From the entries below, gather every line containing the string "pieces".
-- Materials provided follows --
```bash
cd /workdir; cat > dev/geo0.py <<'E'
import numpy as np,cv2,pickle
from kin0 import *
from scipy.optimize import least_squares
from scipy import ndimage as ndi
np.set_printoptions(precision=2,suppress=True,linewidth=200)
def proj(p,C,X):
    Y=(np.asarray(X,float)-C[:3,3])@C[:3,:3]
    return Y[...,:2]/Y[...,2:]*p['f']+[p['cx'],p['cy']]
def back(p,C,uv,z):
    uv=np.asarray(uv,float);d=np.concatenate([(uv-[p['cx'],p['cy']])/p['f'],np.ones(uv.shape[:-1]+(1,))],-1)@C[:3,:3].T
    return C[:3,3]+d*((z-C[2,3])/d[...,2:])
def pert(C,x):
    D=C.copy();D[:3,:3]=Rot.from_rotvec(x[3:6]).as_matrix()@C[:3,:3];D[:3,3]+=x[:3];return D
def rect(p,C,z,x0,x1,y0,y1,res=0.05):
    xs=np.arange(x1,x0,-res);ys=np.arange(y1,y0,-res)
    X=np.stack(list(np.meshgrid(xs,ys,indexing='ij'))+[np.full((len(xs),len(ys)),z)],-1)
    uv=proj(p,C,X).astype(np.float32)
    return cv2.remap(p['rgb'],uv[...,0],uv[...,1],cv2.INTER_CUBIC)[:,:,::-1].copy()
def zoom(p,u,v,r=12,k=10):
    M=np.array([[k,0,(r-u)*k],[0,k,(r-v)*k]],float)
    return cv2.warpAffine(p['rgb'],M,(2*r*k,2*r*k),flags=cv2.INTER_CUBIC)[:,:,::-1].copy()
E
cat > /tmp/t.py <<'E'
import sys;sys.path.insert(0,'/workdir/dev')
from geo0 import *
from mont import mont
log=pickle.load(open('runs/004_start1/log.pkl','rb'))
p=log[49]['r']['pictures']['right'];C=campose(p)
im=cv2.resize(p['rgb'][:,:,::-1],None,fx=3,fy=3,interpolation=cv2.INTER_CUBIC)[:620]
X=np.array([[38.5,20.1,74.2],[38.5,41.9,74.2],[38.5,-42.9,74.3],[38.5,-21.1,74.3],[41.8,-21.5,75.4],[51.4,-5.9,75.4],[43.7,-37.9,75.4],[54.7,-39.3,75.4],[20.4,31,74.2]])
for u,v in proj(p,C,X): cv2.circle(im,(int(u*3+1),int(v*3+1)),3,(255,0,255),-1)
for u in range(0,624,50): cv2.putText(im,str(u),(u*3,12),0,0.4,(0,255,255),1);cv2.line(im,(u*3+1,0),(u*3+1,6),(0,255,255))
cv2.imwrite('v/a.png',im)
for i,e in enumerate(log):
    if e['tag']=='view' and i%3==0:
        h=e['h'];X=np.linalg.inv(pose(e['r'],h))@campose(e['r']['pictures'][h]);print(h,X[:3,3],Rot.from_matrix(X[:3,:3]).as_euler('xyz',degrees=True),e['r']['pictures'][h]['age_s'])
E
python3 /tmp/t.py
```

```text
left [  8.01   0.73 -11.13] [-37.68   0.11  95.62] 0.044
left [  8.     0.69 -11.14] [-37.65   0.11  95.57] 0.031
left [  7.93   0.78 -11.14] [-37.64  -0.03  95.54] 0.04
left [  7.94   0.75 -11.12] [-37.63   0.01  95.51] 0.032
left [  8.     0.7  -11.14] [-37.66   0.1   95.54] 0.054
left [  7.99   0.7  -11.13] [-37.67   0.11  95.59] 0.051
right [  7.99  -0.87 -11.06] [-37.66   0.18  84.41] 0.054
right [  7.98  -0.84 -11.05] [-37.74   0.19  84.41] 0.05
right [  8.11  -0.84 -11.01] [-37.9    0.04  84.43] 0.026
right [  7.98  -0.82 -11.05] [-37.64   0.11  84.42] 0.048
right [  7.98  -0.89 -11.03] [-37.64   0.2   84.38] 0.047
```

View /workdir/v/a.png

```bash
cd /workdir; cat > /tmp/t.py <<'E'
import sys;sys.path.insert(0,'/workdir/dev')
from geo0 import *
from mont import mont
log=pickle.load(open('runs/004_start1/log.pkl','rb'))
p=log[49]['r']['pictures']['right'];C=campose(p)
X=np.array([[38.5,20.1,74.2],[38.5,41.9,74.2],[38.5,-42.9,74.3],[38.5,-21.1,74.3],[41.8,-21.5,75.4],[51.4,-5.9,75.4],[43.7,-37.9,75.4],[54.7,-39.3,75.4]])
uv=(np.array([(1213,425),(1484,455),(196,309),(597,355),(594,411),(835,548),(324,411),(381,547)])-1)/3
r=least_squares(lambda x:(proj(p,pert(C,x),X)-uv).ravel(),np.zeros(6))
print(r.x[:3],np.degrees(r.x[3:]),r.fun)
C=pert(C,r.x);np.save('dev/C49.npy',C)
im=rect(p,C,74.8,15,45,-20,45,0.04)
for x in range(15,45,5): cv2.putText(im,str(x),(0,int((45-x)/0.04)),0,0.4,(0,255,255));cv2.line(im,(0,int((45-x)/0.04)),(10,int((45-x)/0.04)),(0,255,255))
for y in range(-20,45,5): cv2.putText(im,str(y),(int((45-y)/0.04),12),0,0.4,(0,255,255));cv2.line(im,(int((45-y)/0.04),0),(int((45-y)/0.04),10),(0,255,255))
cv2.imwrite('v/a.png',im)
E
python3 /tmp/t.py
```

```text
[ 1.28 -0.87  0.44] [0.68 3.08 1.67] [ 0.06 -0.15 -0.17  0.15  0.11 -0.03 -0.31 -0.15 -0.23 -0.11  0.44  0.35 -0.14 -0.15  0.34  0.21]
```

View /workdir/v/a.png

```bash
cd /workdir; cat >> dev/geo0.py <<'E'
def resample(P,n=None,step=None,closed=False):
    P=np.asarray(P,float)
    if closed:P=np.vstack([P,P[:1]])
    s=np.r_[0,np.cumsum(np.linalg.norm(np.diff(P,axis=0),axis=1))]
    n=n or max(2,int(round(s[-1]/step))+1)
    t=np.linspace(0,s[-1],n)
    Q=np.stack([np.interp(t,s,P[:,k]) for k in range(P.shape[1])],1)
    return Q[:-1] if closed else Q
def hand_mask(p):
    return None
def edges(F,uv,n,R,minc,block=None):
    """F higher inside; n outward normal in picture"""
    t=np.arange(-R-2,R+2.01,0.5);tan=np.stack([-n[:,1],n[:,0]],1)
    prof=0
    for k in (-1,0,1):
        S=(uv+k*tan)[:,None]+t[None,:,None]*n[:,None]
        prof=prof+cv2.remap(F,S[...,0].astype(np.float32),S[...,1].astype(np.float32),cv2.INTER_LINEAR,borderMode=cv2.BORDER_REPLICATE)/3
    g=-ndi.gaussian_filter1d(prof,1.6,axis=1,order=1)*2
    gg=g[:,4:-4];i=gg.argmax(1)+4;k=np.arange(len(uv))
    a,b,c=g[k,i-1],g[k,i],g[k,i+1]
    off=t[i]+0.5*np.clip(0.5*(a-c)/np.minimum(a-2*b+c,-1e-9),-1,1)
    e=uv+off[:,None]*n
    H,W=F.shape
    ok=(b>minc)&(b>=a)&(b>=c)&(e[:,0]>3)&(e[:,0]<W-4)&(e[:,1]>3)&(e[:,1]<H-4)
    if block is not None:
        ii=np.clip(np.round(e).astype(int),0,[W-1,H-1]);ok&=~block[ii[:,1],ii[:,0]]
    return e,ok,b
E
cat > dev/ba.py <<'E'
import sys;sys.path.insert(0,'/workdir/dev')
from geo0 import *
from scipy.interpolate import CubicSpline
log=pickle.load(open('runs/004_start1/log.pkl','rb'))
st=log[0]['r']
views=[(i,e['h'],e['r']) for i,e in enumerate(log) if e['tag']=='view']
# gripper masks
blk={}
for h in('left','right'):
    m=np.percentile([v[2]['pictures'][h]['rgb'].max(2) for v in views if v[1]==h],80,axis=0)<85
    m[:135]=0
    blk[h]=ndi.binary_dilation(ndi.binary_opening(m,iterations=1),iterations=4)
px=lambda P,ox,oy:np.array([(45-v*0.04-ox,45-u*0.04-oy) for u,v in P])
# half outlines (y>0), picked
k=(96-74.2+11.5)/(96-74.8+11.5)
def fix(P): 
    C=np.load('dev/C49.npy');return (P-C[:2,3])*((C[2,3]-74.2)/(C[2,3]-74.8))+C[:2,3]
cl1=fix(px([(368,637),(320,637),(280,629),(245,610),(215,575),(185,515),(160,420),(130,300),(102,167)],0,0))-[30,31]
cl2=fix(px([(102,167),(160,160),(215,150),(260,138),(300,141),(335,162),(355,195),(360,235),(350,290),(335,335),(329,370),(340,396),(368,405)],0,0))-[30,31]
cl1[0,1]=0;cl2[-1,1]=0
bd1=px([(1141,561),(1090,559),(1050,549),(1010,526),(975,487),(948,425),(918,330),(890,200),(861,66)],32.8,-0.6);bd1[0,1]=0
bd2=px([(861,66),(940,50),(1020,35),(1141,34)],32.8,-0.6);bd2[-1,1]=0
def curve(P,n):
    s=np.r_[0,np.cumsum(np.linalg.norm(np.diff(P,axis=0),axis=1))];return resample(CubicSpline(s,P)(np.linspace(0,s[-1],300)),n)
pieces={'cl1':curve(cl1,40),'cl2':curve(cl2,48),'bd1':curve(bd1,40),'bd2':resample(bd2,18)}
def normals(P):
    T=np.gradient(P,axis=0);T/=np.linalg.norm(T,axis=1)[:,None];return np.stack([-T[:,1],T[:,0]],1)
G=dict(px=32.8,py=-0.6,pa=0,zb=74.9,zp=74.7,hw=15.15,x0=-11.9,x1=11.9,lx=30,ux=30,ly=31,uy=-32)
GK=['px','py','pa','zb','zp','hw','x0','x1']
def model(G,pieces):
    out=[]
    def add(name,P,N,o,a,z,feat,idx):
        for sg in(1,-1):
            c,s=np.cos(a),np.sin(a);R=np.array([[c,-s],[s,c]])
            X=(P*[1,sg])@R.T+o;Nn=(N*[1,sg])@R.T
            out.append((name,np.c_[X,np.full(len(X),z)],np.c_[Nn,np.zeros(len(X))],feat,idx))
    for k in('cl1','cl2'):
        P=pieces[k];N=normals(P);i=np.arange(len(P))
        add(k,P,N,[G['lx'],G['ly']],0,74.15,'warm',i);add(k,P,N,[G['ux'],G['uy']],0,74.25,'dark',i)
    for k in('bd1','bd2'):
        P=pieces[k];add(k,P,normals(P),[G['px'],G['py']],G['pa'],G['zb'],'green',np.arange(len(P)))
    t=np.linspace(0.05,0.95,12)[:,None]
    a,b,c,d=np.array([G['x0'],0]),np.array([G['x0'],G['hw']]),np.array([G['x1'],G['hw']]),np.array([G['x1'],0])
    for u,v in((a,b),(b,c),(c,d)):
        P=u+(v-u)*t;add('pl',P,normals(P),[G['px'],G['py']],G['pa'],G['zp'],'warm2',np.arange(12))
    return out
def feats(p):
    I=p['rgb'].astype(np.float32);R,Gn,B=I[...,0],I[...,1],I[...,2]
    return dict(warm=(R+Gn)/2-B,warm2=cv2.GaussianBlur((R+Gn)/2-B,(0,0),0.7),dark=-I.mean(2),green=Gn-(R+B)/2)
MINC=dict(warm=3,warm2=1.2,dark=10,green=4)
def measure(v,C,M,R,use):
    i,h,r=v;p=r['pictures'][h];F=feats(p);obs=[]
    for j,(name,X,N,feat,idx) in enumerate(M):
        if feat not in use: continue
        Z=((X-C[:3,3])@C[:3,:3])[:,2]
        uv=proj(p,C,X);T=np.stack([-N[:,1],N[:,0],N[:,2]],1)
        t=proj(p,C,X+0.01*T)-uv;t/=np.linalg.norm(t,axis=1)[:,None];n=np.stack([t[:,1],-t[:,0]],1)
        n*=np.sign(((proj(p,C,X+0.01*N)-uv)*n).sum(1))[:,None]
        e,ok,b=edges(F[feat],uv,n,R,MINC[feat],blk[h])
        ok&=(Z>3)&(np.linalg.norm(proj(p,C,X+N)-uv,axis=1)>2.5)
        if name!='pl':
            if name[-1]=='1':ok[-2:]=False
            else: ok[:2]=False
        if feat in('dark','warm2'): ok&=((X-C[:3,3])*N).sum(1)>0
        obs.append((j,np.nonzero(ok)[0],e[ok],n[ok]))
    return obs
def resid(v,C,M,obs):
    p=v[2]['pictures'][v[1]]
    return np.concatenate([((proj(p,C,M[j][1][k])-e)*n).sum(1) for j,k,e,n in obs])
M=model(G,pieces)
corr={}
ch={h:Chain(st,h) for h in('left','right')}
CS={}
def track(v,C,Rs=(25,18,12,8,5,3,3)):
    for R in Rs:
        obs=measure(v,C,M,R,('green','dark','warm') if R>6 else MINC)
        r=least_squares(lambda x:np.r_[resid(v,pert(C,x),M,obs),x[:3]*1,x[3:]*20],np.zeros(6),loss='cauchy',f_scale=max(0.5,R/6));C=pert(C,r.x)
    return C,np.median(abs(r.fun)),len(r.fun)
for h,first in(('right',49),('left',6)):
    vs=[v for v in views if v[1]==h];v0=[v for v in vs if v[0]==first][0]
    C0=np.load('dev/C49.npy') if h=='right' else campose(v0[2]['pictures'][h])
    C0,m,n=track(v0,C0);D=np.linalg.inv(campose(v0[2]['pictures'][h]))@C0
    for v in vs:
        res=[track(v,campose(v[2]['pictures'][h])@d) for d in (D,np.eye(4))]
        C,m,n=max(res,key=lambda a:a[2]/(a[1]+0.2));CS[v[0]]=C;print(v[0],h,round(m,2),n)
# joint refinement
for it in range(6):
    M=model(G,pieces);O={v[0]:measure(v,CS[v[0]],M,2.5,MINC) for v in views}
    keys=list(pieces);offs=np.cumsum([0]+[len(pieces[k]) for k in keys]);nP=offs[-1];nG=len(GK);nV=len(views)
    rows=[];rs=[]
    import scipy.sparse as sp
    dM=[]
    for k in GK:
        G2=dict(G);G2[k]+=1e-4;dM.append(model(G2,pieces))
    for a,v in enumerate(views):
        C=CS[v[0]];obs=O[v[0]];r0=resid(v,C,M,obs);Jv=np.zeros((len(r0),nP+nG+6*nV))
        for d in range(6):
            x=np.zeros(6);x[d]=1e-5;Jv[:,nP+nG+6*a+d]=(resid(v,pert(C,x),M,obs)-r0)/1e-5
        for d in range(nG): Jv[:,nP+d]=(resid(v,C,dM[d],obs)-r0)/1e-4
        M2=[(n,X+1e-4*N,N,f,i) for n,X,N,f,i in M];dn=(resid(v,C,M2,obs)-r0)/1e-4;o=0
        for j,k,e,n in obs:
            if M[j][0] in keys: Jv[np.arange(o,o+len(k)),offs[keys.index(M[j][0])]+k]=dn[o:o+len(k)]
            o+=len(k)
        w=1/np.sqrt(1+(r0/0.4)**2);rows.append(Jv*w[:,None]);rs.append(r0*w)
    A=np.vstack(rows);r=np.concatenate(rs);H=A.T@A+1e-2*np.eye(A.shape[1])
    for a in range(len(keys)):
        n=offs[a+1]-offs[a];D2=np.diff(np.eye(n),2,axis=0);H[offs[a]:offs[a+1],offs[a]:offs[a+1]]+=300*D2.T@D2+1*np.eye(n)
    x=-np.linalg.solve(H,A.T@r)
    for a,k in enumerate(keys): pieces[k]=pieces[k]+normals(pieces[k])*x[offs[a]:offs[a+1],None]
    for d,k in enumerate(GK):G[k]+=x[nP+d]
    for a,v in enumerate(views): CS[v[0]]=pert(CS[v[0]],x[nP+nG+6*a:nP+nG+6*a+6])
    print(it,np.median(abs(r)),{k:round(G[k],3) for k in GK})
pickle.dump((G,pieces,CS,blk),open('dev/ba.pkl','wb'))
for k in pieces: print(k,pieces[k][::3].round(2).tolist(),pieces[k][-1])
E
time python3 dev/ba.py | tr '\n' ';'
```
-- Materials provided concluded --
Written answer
pieces={'cl1':curve(cl1,40),'cl2':curve(cl2,48),'bd1':curve(bd1,40),'bd2':resample(bd2,18)}
def model(G,pieces):
        P=pieces[k];N=normals(P);i=np.arange(len(P))
        P=pieces[k];add(k,P,normals(P),[G['px'],G['py']],G['pa'],G['zb'],'green',np.arange(len(P)))
M=model(G,pieces)
    M=model(G,pieces);O={v[0]:measure(v,CS[v[0]],M,2.5,MINC) for v in views}
    keys=list(pieces);offs=np.cumsum([0]+[len(pieces[k]) for k in keys]);nP=offs[-1];nG=len(GK);nV=len(views)
        G2=dict(G);G2[k]+=1e-4;dM.append(model(G2,pieces))
    for a,k in enumerate(keys): pieces[k]=pieces[k]+normals(pieces[k])*x[offs[a]:offs[a+1],None]
pickle.dump((G,pieces,CS,blk),open('dev/ba.pkl','wb'))
for k in pieces: print(k,pieces[k][::3].round(2).tolist(),pieces[k][-1])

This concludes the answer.